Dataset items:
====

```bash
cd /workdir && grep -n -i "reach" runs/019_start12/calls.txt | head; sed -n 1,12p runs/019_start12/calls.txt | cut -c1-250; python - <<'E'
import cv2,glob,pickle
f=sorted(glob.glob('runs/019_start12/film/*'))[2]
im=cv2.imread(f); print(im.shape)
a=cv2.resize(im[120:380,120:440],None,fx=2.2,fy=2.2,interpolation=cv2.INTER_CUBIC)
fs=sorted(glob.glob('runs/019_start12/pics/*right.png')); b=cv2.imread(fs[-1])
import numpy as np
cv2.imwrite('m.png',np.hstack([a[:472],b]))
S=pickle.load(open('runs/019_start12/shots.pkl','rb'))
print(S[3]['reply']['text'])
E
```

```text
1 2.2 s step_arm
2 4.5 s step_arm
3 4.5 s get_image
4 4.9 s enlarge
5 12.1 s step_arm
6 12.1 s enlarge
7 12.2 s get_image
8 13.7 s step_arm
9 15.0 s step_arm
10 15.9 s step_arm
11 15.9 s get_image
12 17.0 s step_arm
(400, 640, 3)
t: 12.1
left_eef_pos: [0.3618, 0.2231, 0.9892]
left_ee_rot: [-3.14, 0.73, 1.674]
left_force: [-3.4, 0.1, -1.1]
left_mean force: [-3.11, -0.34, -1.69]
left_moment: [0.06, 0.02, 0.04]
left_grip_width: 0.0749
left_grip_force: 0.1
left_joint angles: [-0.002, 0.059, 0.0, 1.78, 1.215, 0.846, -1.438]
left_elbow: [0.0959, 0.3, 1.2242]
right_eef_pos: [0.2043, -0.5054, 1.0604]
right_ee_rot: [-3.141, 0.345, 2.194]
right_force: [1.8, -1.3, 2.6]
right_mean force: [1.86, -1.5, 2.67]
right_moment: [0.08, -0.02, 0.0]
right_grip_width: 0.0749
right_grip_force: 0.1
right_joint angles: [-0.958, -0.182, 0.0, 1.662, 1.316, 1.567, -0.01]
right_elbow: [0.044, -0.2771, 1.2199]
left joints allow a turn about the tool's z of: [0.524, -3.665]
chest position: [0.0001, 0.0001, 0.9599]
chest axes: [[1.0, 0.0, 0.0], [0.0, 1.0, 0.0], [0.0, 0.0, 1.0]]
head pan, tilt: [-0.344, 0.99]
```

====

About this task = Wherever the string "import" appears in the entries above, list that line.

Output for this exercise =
import cv2,glob,pickle
import numpy as np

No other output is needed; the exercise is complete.